Они расстались, дружески хлопнув ладонями.

– Джейка Ламотту все зовут «Бешеный Бык». А ты своего Сердана как зовешь?

– Боксер, который выиграет мне пари.

Джослин побежал к метро. В вышине туман обезглавил небоскребы.

Через двадцать минут он был на углу 78-й улицы и столкнулся с Шик, которая бежала от Коламбуса.

– Как-то ты странно говоришь, – заметил он, когда они поздоровались.

Она провела полдня на записи ролика, рекламирующего очередное лекарство от кашля. После вошедшего в историю декабрьского снегопада[11] Нью-Йорк косила эпидемия гриппа.

– Сироп на основе мексиканских специй, – поделилась она голосом, который шел как будто из ушей. – Эта пакость сожгла мне голосовые связки. Уж я и горло полоскала, и горячее пила, всё без толку.
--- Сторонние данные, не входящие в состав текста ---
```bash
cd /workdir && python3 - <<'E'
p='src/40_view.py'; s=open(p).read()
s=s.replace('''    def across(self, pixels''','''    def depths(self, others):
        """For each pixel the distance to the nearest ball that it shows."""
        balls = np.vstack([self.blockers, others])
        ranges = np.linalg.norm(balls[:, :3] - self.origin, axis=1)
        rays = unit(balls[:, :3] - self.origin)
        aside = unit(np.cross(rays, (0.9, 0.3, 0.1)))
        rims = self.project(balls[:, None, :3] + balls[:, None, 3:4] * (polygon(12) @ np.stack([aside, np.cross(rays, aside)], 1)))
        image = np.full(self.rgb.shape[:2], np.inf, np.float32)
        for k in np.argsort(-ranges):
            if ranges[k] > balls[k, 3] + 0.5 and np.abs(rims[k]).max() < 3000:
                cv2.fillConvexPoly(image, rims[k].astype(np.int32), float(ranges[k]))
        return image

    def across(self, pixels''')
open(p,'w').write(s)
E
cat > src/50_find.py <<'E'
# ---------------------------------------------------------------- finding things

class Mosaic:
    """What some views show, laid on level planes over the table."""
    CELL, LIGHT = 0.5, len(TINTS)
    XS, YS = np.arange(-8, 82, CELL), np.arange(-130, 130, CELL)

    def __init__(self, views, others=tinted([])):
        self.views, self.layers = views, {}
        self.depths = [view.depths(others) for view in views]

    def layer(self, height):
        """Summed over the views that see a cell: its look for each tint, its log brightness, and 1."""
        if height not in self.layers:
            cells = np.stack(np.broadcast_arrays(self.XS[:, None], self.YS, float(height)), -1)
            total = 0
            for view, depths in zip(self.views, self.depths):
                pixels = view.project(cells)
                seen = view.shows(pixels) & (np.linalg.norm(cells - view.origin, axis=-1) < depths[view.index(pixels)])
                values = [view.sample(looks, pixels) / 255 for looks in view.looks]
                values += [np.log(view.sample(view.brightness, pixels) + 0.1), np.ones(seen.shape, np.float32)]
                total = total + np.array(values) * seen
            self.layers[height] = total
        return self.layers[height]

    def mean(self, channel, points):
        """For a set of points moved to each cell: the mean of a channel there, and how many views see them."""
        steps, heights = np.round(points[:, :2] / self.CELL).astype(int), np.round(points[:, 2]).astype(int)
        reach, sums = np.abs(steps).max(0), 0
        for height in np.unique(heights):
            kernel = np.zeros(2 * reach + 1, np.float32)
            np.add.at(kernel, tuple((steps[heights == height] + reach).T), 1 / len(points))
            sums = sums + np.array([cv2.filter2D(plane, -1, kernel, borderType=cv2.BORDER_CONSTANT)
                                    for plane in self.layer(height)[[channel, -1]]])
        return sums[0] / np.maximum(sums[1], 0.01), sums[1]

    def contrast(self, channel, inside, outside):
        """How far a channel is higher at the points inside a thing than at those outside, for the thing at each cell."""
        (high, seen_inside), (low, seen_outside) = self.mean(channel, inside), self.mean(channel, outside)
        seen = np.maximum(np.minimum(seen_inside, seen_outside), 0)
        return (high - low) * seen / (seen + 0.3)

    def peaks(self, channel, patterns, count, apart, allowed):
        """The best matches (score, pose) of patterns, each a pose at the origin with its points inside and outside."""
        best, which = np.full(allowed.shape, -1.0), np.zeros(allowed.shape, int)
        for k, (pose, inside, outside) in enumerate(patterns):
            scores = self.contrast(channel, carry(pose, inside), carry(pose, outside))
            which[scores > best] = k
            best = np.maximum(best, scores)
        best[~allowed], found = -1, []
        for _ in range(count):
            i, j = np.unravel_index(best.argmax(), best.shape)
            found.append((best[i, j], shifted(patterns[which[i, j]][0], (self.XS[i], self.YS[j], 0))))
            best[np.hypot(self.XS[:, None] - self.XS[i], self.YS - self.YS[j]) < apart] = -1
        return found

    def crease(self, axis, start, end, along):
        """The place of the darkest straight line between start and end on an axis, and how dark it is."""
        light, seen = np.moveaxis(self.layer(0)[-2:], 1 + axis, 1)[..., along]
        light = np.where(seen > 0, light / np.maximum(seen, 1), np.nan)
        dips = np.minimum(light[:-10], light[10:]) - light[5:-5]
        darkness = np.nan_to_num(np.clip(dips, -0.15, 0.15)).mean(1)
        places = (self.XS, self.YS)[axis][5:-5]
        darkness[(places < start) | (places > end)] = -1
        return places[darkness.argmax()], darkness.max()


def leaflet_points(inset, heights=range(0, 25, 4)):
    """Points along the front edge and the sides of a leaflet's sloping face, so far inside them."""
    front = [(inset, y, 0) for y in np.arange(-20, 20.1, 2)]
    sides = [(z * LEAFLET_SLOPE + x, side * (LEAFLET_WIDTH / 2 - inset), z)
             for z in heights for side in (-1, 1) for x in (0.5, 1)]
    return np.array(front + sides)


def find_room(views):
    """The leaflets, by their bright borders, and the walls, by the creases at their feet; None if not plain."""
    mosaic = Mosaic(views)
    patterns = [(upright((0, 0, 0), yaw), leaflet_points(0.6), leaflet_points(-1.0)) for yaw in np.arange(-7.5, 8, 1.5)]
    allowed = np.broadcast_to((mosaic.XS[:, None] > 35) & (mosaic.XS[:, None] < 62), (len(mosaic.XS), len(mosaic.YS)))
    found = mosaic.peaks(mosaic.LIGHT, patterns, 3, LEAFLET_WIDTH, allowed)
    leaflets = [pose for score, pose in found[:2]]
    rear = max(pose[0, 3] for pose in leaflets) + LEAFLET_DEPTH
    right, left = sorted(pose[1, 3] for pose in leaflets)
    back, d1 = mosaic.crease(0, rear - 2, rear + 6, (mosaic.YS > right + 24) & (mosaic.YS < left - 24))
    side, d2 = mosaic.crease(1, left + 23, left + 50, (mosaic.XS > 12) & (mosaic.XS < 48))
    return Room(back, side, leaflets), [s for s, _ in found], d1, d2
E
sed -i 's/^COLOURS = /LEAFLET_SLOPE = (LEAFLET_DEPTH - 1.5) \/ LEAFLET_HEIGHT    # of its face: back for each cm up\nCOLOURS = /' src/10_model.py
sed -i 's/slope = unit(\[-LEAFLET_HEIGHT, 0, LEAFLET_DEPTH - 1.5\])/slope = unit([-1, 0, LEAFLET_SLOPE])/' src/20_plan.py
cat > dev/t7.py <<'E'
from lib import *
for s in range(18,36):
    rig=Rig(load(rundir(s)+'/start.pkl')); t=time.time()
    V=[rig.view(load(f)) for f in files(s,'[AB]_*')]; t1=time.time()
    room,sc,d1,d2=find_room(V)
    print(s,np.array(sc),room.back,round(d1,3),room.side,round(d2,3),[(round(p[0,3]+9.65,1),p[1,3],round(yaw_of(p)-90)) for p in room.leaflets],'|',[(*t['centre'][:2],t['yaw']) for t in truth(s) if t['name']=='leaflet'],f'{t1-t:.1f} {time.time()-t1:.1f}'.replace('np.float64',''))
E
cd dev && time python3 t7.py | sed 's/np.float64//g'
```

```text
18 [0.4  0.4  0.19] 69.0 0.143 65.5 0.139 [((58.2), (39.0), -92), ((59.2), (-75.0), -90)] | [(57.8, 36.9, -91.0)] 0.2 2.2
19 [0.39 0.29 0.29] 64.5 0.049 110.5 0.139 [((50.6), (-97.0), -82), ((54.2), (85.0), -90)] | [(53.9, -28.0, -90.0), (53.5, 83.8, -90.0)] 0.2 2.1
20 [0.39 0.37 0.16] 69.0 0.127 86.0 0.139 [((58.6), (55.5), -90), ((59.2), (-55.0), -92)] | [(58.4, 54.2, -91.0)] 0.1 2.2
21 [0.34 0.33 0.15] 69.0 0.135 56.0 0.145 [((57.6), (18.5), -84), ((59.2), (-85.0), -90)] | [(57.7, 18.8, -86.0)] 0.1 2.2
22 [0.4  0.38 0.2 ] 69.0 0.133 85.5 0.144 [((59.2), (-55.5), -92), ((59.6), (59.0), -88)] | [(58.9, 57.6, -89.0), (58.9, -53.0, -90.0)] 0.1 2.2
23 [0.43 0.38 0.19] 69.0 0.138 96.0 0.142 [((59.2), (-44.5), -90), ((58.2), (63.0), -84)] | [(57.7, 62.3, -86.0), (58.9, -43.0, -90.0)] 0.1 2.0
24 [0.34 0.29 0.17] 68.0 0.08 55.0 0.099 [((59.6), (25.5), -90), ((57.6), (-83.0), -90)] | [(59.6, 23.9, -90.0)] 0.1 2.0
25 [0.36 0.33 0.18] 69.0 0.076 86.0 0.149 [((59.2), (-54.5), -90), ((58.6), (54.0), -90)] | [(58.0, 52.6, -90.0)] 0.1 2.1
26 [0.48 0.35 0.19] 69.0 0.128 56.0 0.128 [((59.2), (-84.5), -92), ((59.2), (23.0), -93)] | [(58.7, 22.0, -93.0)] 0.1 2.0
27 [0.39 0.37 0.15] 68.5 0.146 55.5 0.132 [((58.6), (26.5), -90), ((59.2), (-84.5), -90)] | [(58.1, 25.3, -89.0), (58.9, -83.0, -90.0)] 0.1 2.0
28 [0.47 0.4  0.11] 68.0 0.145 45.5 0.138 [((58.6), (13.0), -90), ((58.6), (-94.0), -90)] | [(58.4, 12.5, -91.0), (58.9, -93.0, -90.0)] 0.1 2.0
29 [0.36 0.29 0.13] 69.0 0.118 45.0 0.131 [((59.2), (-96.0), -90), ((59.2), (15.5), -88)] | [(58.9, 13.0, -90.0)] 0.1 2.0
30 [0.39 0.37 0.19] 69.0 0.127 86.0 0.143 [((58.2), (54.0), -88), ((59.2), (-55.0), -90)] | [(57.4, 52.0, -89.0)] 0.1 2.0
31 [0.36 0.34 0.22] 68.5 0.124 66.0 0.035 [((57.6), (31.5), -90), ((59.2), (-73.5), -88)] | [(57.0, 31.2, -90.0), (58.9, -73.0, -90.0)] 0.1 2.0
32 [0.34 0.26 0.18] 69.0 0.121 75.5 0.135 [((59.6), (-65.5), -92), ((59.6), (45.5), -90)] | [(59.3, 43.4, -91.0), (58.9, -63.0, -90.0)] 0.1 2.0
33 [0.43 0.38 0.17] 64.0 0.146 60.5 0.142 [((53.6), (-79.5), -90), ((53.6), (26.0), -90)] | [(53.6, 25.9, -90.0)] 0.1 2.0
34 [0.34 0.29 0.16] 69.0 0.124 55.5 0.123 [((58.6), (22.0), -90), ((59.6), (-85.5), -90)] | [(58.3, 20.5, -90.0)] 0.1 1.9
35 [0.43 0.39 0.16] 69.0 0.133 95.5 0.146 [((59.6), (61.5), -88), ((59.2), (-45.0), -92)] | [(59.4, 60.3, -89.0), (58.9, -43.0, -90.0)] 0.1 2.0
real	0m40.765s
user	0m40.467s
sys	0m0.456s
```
– Содовой? – предложил Джослин. – Воды с мятным сиропом?

– Не учи ученого, я сразу пошла в ближайший бар. – Она поморщилась. – Освещение там было – синие огни. Все клиенты выглядели смертельно больными. Я сбежала. В следующем заказала сандвич с индейкой.

Они уже подходили к крыльцу «Джибуле».

– И?..

– Как тебе сказать? Мне показалось, что индейка у повара кончилась и он зажарил неизвестное науке животное.

Джослин проводил ее до верхней ступеньки.

– У меня в сундуке осталась коробочка вогезских леденцов[12]. Положишь в рот один и вдохнешь все леса французских гор. Спустишься ко мне?

– Ты лапочка, Джо, но эта съемка вымотала меня вконец. По сравнению со мной выброшенная на камни медуза покажется атомной бомбой. Ты не зайдешь?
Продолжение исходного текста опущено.